その後もダンジョン探索は続けられ、最終的には探索選抜隊は10体のモンスターを倒した所で帰還の途に就いた。選抜隊が観測基地に帰還すると基地内では大歓声が上がる。何故なら、選抜隊が肉と卵を持ち帰ってきたからだ。ダンジョンに出現したペンギンの肉と卵だが、生鮮食品が手に入らない越冬隊にとってこれ程喜ばしいお土産はなかった。保護条約で捕獲を規制されている南極産ペンギンでは無く、ダンジョンモンスターからのドロップ品なので規制の対象外だと言い張り早速調理をしてみると、肉と卵を使って作った親子丼の味は絶品。生鮮食品に飢えていた事もあり、隊員達は瞬く間にダンジョン産食品の虜になった。
そして、数ヵ月後には……。
「じゃぁ、ちょっとダンジョンの調査に行ってきます!」
「おう、気を付けてな。お土産期待してるぜ」
基地に残る隊員達に見送られ、数名の選抜隊隊員達が今日も今日とてダンジョン探索を名目に狩猟に赴く。無論、彼等の目的はダンジョン探索では無くドロップ品の卵や食肉だ。頻繁なダンジョン探索でレベル上昇や耐寒スキルを得た彼等は、今では移動に雪上車など使わず走ってダンジョンまで移動が可能になっていた。移動に雪上車を使わないので燃料備蓄が減る心配も無くなり、今では彼等の日課を止める者はいない。
何より、胃袋を掴まれてはどうしようもなかった。
翌年、交代要員が砕氷船で南極観測基地に到着すると、モンスター肉を大量に使った豪華な料理が彼等を持て成した。極地に有るまじき充実した品揃えに、交代要員達は目を見開き驚愕する。彼等が越冬隊に充実の理由を聞くと……。

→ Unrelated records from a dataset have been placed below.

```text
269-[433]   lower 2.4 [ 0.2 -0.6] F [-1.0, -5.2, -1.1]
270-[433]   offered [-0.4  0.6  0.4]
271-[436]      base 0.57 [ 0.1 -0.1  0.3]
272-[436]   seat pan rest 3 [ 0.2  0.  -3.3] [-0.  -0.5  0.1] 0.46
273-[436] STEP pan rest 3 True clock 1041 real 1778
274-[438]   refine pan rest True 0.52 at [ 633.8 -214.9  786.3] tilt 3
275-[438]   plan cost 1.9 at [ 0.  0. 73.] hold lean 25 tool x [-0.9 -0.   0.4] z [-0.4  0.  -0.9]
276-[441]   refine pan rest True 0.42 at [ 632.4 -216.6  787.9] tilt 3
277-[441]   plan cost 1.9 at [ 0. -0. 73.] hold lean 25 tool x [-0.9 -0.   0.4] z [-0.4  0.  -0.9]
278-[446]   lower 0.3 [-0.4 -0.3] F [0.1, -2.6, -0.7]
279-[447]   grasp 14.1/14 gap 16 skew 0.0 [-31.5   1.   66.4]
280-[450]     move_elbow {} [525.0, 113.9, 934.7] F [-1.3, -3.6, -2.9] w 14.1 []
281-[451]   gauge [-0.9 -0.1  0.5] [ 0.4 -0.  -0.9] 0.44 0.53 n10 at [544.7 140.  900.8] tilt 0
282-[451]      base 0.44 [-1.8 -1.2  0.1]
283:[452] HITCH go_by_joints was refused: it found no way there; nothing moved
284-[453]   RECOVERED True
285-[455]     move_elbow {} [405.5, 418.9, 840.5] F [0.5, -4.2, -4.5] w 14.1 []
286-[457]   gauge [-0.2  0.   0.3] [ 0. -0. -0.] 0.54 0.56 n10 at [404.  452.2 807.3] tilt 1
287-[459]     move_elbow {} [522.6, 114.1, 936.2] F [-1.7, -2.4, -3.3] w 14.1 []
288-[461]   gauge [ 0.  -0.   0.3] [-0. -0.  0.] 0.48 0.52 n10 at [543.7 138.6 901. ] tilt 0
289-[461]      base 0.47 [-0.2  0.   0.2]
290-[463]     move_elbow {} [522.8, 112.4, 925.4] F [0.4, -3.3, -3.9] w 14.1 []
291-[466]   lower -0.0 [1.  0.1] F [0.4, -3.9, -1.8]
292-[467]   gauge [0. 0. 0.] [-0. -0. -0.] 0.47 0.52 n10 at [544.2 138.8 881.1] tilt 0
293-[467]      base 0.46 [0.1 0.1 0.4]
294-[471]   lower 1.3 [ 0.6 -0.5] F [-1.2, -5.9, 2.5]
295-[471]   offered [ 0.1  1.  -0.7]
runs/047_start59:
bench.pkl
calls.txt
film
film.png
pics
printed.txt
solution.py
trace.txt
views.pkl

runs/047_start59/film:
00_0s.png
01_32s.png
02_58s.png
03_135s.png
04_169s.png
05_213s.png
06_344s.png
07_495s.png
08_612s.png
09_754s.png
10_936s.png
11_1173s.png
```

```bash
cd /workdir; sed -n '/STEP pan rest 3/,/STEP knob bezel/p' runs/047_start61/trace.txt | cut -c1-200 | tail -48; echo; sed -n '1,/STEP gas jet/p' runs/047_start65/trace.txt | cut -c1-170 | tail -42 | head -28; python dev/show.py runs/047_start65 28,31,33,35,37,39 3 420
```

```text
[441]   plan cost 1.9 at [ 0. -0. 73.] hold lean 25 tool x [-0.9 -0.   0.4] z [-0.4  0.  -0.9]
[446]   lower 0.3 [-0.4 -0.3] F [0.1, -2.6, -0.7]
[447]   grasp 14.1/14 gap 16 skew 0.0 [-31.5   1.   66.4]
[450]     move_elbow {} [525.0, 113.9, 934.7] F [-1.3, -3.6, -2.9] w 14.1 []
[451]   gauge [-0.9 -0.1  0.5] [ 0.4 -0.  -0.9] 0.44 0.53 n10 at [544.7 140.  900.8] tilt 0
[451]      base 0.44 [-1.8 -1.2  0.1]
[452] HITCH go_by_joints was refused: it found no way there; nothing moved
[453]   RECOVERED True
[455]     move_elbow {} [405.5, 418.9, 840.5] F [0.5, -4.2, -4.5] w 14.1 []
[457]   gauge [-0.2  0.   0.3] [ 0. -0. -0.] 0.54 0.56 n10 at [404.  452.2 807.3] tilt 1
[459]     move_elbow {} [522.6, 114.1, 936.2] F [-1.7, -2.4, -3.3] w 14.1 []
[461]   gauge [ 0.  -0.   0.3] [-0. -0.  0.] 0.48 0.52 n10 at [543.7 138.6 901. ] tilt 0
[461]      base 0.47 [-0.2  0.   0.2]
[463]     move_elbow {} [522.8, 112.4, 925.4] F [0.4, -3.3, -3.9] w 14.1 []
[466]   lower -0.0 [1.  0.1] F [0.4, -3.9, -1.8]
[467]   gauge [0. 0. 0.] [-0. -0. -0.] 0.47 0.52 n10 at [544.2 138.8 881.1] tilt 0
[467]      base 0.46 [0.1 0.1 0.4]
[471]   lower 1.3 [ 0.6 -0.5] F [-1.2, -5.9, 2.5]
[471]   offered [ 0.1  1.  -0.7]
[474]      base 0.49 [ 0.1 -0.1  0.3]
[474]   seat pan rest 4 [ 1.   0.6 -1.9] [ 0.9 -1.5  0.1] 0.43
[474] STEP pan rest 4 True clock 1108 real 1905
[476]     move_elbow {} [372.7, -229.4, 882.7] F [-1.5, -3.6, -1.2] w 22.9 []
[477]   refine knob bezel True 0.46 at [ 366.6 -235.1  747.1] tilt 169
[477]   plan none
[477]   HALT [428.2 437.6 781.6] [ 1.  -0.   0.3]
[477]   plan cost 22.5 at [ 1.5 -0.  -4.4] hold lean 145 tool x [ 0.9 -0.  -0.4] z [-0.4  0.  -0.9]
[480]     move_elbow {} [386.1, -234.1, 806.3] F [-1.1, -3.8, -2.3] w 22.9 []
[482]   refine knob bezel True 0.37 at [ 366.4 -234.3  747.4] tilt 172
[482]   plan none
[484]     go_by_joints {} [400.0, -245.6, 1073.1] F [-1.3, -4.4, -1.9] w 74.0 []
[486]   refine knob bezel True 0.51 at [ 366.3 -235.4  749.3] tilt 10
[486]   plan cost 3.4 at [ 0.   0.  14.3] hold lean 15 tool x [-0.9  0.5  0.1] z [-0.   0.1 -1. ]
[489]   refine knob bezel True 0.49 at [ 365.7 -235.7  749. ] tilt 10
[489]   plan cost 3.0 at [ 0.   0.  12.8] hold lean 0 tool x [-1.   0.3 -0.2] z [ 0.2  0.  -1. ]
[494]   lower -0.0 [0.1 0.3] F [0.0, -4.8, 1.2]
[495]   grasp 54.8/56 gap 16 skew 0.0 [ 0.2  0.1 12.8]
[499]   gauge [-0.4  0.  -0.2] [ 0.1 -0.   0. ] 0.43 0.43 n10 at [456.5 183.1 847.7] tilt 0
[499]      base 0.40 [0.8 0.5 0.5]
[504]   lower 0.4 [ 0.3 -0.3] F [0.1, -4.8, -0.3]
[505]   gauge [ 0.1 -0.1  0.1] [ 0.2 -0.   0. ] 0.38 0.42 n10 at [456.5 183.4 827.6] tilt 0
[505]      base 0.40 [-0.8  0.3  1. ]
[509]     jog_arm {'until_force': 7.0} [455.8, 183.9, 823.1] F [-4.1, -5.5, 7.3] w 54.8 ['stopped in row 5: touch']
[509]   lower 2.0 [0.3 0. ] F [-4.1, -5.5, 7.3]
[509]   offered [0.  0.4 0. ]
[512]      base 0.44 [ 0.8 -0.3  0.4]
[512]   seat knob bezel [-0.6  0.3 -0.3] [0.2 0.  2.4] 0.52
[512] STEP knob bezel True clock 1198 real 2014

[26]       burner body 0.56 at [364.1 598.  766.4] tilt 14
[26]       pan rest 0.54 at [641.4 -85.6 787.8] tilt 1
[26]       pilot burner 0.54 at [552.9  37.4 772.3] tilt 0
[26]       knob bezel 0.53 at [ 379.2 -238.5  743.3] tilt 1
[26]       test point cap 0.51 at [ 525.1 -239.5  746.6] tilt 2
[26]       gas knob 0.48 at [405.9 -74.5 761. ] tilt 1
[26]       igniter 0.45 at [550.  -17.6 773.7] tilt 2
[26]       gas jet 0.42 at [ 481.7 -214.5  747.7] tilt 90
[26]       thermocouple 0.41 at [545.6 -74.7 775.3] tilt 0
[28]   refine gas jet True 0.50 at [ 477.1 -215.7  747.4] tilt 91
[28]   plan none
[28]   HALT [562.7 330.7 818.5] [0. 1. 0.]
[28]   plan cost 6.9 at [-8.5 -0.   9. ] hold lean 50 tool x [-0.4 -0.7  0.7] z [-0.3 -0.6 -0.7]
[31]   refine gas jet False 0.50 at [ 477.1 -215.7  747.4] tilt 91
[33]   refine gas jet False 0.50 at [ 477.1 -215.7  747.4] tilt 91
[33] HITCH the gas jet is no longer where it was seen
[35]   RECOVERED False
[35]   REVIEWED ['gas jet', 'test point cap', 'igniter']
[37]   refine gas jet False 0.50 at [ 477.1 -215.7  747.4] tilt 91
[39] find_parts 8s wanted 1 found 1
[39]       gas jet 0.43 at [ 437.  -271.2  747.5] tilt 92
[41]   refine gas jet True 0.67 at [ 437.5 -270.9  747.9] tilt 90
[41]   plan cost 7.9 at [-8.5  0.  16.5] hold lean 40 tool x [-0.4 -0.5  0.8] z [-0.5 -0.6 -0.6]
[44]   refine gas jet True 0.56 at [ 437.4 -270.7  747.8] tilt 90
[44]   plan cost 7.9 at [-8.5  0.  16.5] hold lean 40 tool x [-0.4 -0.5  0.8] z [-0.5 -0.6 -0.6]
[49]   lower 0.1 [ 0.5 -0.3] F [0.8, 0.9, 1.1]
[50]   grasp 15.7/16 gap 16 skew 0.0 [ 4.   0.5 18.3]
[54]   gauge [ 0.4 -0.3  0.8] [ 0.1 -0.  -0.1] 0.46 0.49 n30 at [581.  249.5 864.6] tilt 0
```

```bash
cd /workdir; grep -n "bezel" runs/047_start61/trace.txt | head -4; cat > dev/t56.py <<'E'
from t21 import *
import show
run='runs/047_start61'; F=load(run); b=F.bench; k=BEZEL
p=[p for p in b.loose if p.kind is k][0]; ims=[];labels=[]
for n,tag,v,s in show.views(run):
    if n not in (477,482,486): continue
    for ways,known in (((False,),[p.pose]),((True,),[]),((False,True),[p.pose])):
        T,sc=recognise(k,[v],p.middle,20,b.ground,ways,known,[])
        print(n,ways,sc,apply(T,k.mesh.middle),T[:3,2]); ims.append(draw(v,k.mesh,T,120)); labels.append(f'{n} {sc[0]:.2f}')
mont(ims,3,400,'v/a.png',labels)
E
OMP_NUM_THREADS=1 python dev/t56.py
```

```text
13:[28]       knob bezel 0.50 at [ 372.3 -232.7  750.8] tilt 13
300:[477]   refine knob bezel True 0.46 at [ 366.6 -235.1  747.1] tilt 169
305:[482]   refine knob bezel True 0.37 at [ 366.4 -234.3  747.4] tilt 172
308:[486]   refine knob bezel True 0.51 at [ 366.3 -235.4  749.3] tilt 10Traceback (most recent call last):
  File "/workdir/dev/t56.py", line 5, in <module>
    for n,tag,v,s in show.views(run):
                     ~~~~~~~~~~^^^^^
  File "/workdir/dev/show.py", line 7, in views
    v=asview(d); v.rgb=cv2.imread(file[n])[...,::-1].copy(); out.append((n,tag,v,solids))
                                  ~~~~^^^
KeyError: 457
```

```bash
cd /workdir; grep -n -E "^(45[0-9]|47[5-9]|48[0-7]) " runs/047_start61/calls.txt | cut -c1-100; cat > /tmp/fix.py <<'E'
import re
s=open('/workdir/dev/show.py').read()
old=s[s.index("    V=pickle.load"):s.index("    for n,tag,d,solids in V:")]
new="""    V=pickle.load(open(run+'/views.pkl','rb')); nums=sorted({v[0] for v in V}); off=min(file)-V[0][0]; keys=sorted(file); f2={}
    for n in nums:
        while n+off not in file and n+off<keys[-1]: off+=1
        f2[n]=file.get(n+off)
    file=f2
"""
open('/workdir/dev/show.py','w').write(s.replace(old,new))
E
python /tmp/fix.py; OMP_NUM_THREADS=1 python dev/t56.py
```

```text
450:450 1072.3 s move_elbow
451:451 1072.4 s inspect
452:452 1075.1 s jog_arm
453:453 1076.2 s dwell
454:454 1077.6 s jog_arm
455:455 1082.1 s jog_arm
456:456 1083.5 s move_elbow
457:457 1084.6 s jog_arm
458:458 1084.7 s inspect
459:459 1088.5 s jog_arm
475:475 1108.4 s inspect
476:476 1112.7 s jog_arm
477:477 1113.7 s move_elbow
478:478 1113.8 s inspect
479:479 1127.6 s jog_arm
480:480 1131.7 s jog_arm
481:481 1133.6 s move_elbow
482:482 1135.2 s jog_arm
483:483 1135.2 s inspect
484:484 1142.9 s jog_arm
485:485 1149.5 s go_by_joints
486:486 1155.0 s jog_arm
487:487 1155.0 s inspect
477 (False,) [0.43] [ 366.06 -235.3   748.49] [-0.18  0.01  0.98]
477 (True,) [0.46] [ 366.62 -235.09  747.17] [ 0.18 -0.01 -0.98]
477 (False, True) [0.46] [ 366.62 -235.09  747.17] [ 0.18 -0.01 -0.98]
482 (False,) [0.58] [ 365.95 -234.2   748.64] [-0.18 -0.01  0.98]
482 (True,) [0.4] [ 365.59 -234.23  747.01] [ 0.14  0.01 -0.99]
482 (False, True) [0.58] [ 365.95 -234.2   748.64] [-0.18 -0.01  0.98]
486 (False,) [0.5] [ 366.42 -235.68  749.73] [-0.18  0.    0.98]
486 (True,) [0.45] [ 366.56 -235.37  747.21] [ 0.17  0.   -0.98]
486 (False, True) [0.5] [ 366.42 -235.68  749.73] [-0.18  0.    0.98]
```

「ん? それはお前……狩りに行って来たからだよ。ああ、安心してくれ。君等が充実した食生活を送れる様に、狩りの仕方も引き継ぐからさ!」
そう、ダンジョン探索選抜隊隊長は次の越冬隊隊長に笑顔で告げた。
南極編です。
観測隊の人々は、モンスター食材の美味しさに魅了され狩猟に励んでいます。
未だ世界的にダンジョンの定義付けがされていないので、定義付けがされるまではダンジョン内での狩猟は南極条約の対象外かなと。